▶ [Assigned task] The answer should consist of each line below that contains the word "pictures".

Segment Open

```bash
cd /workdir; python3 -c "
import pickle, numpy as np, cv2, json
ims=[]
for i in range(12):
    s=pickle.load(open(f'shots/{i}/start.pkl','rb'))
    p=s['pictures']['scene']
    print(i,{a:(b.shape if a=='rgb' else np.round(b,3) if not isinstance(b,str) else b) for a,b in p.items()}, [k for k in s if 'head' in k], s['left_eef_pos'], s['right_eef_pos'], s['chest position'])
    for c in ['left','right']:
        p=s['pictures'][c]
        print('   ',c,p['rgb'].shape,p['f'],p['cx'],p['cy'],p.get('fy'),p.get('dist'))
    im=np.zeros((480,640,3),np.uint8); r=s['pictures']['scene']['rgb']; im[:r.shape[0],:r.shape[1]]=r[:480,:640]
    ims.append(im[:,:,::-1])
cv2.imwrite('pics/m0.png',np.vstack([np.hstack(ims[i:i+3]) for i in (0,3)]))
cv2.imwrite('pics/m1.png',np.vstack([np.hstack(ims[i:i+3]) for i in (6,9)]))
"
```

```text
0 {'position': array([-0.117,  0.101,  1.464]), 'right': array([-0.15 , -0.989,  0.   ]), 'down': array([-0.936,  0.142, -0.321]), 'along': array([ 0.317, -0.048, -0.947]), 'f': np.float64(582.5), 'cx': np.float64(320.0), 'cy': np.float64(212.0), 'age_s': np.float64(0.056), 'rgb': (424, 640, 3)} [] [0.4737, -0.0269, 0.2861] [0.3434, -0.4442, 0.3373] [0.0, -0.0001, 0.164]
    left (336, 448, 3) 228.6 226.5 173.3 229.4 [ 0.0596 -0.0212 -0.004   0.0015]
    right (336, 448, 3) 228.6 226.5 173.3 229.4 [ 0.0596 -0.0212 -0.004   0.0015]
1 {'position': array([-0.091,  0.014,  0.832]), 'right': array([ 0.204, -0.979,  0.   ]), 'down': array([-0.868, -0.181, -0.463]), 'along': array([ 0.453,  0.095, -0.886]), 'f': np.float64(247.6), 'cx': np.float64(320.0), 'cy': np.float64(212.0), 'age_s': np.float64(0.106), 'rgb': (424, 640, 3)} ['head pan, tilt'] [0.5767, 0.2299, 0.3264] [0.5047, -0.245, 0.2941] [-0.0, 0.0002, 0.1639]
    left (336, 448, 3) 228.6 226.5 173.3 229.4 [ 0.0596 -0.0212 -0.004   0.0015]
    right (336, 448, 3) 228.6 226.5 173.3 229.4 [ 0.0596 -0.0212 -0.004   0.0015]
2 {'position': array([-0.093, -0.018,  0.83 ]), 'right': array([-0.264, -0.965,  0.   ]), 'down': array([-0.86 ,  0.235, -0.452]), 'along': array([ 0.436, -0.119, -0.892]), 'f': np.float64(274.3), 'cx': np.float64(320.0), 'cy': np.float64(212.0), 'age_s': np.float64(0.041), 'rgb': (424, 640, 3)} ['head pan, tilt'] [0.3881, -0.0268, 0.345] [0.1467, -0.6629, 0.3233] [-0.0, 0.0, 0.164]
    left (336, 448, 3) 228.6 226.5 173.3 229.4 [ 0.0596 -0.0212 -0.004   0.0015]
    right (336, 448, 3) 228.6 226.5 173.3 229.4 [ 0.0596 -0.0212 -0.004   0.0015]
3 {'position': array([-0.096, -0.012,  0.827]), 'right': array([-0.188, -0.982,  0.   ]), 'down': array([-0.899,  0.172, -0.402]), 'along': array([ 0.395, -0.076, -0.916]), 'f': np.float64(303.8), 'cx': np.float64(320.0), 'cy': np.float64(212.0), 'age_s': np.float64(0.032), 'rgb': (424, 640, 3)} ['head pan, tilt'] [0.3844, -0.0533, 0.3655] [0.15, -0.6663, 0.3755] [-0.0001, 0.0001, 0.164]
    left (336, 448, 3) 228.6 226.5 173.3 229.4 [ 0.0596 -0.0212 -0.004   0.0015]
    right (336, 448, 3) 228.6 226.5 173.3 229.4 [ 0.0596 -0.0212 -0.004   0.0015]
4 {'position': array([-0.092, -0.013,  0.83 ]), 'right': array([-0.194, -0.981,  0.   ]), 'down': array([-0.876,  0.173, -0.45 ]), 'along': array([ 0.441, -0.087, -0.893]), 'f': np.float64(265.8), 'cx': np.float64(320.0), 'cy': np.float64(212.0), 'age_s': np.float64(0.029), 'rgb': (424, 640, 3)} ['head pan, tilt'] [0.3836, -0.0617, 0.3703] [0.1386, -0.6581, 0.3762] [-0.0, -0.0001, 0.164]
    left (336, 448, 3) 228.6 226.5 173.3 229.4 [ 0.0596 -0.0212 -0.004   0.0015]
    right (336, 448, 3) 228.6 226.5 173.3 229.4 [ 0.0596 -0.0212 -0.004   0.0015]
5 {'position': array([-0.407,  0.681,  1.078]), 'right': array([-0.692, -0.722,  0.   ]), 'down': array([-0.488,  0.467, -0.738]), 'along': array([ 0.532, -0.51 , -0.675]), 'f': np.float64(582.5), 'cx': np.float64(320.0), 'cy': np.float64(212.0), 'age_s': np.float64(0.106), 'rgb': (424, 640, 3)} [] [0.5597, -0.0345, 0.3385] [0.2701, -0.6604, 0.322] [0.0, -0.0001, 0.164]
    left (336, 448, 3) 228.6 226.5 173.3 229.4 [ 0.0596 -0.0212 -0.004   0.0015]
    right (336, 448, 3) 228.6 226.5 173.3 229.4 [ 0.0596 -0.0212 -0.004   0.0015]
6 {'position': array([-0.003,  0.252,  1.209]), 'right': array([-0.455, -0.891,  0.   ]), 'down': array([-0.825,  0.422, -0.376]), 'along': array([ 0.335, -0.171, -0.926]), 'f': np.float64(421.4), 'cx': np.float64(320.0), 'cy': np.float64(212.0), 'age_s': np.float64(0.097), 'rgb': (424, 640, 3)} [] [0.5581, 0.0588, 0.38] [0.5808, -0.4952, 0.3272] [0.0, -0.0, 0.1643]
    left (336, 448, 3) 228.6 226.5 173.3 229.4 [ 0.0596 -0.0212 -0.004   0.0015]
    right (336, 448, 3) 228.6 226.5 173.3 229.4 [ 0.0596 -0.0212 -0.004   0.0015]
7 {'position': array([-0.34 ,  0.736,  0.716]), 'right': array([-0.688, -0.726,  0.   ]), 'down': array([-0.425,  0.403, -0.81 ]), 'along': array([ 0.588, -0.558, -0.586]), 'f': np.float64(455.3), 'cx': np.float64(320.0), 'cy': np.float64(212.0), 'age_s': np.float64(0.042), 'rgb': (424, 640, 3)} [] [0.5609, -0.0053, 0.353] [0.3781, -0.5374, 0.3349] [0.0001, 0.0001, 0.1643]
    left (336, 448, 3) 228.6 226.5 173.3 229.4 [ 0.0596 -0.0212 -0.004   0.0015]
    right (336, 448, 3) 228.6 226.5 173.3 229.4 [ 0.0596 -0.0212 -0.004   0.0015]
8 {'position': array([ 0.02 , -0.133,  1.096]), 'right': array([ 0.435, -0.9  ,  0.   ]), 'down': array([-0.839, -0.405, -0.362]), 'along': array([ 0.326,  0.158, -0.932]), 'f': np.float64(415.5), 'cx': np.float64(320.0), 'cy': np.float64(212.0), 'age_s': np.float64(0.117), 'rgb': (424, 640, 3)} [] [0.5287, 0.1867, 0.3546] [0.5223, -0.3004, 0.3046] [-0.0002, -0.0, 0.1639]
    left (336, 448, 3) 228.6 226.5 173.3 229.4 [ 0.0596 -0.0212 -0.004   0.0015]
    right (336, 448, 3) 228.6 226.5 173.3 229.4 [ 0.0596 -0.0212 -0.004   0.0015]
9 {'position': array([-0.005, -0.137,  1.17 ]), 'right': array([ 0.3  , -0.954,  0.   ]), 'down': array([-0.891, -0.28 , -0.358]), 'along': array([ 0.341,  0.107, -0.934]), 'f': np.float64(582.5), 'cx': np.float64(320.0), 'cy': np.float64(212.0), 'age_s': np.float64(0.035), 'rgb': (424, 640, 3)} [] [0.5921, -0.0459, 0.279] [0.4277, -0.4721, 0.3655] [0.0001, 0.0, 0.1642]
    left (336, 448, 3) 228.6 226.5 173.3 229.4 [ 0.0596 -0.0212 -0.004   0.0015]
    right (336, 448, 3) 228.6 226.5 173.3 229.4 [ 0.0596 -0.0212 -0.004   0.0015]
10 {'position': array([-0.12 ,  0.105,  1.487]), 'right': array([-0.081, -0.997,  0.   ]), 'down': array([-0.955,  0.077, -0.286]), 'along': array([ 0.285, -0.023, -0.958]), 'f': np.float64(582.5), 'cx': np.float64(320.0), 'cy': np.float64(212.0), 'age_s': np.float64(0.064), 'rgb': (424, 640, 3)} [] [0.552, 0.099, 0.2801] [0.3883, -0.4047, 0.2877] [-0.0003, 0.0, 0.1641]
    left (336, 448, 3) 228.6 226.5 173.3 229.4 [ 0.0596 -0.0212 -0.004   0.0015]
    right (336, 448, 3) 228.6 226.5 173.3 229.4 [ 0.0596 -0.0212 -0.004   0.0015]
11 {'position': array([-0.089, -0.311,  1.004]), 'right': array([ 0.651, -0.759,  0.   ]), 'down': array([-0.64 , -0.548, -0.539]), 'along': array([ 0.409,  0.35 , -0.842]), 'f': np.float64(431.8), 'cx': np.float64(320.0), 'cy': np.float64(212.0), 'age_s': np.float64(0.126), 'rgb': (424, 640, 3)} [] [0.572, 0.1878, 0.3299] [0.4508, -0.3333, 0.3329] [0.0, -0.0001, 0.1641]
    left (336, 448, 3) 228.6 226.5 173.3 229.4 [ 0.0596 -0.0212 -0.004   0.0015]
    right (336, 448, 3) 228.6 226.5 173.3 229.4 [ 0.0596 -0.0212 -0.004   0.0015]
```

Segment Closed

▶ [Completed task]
    p=s['pictures']['scene']
        p=s['pictures'][c]
    im=np.zeros((480,640,3),np.uint8); r=s['pictures']['scene']['rgb']; im[:r.shape[0],:r.shape[1]]=r[:480,:640]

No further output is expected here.